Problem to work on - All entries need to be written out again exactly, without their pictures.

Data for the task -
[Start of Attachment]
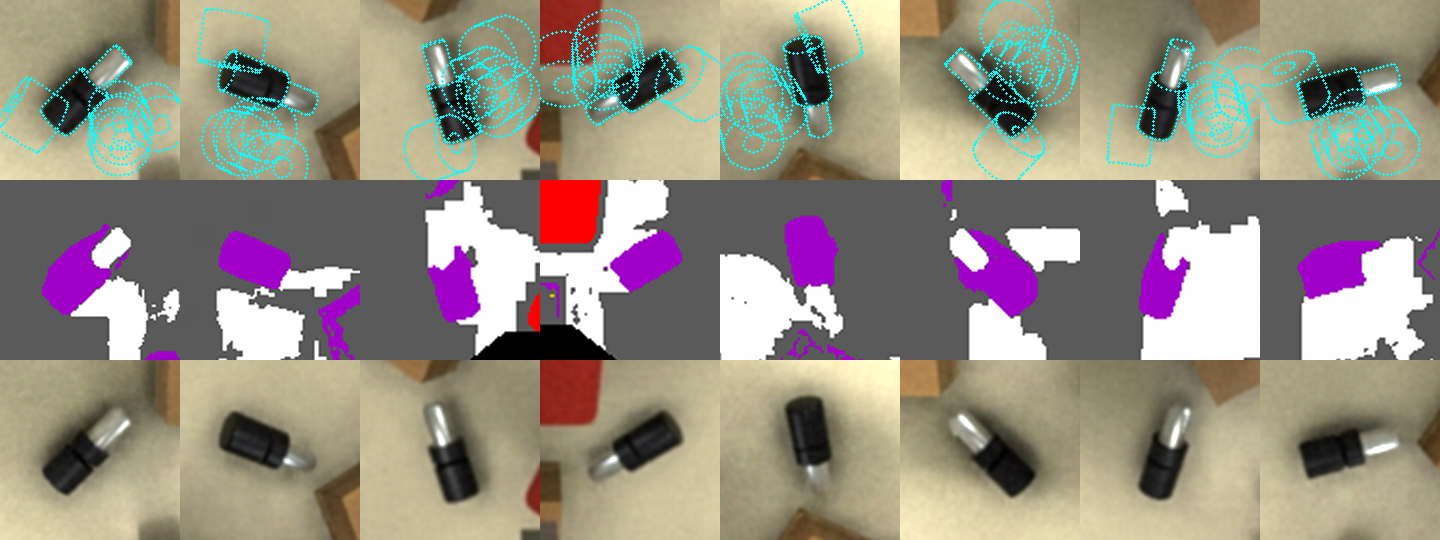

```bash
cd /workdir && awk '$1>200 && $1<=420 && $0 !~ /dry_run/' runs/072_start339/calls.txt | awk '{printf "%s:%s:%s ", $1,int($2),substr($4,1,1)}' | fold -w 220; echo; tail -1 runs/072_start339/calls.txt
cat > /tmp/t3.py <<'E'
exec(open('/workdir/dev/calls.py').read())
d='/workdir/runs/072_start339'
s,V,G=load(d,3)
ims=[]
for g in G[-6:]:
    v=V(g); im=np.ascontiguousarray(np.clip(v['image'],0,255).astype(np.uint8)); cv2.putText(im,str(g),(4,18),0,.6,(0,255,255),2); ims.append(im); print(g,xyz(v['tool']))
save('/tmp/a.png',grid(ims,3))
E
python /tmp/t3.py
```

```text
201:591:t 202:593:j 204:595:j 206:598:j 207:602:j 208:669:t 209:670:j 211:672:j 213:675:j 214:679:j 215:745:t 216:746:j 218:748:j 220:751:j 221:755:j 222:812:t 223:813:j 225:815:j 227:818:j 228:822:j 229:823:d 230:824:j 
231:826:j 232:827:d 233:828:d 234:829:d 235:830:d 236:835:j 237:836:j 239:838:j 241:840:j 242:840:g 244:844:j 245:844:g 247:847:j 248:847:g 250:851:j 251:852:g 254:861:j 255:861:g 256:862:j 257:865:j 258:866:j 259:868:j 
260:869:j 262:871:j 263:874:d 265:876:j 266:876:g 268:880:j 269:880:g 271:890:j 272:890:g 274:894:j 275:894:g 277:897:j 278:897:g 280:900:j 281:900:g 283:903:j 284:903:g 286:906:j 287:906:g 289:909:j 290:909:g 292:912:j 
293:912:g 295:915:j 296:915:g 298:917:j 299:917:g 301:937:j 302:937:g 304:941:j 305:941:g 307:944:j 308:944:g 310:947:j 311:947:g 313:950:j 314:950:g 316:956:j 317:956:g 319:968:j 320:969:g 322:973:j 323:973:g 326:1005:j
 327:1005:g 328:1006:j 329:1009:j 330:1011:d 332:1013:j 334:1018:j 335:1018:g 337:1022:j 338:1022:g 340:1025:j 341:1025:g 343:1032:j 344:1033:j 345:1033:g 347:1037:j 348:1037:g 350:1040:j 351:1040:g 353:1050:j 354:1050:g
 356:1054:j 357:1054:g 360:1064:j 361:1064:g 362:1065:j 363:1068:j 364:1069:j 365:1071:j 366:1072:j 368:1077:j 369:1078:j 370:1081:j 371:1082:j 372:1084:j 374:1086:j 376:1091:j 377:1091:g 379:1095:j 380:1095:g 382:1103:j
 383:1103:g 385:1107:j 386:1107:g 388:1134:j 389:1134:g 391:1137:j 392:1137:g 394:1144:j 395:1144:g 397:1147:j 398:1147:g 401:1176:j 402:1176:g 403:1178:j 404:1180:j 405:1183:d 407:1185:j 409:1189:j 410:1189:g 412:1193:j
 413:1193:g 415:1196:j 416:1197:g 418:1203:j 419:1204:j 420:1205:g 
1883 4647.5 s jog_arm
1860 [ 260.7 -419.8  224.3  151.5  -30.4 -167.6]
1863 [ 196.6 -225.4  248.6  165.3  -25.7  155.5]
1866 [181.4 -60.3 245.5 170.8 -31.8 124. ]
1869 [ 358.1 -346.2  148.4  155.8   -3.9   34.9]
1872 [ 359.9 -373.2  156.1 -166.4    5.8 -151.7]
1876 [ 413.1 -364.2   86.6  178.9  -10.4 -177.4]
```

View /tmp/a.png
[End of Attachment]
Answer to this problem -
```bash
cd /workdir && awk '$1>200 && $1<=420 && $0 !~ /dry_run/' runs/072_start339/calls.txt | awk '{printf "%s:%s:%s ", $1,int($2),substr($4,1,1)}' | fold -w 220; echo; tail -1 runs/072_start339/calls.txt
cat > /tmp/t3.py <<'E'
exec(open('/workdir/dev/calls.py').read())
d='/workdir/runs/072_start339'
s,V,G=load(d,3)
ims=[]
for g in G[-6:]:
    v=V(g); im=np.ascontiguousarray(np.clip(v['image'],0,255).astype(np.uint8)); cv2.putText(im,str(g),(4,18),0,.6,(0,255,255),2); ims.append(im); print(g,xyz(v['tool']))
save('/tmp/a.png',grid(ims,3))
E
python /tmp/t3.py
```

```text
201:591:t 202:593:j 204:595:j 206:598:j 207:602:j 208:669:t 209:670:j 211:672:j 213:675:j 214:679:j 215:745:t 216:746:j 218:748:j 220:751:j 221:755:j 222:812:t 223:813:j 225:815:j 227:818:j 228:822:j 229:823:d 230:824:j 
231:826:j 232:827:d 233:828:d 234:829:d 235:830:d 236:835:j 237:836:j 239:838:j 241:840:j 242:840:g 244:844:j 245:844:g 247:847:j 248:847:g 250:851:j 251:852:g 254:861:j 255:861:g 256:862:j 257:865:j 258:866:j 259:868:j 
260:869:j 262:871:j 263:874:d 265:876:j 266:876:g 268:880:j 269:880:g 271:890:j 272:890:g 274:894:j 275:894:g 277:897:j 278:897:g 280:900:j 281:900:g 283:903:j 284:903:g 286:906:j 287:906:g 289:909:j 290:909:g 292:912:j 
293:912:g 295:915:j 296:915:g 298:917:j 299:917:g 301:937:j 302:937:g 304:941:j 305:941:g 307:944:j 308:944:g 310:947:j 311:947:g 313:950:j 314:950:g 316:956:j 317:956:g 319:968:j 320:969:g 322:973:j 323:973:g 326:1005:j
 327:1005:g 328:1006:j 329:1009:j 330:1011:d 332:1013:j 334:1018:j 335:1018:g 337:1022:j 338:1022:g 340:1025:j 341:1025:g 343:1032:j 344:1033:j 345:1033:g 347:1037:j 348:1037:g 350:1040:j 351:1040:g 353:1050:j 354:1050:g
 356:1054:j 357:1054:g 360:1064:j 361:1064:g 362:1065:j 363:1068:j 364:1069:j 365:1071:j 366:1072:j 368:1077:j 369:1078:j 370:1081:j 371:1082:j 372:1084:j 374:1086:j 376:1091:j 377:1091:g 379:1095:j 380:1095:g 382:1103:j
 383:1103:g 385:1107:j 386:1107:g 388:1134:j 389:1134:g 391:1137:j 392:1137:g 394:1144:j 395:1144:g 397:1147:j 398:1147:g 401:1176:j 402:1176:g 403:1178:j 404:1180:j 405:1183:d 407:1185:j 409:1189:j 410:1189:g 412:1193:j
 413:1193:g 415:1196:j 416:1197:g 418:1203:j 419:1204:j 420:1205:g 
1883 4647.5 s jog_arm
1860 [ 260.7 -419.8  224.3  151.5  -30.4 -167.6]
1863 [ 196.6 -225.4  248.6  165.3  -25.7  155.5]
1866 [181.4 -60.3 245.5 170.8 -31.8 124. ]
1869 [ 358.1 -346.2  148.4  155.8   -3.9   34.9]
1872 [ 359.9 -373.2  156.1 -166.4    5.8 -151.7]
1876 [ 413.1 -364.2   86.6  178.9  -10.4 -177.4]
```

View /tmp/a.png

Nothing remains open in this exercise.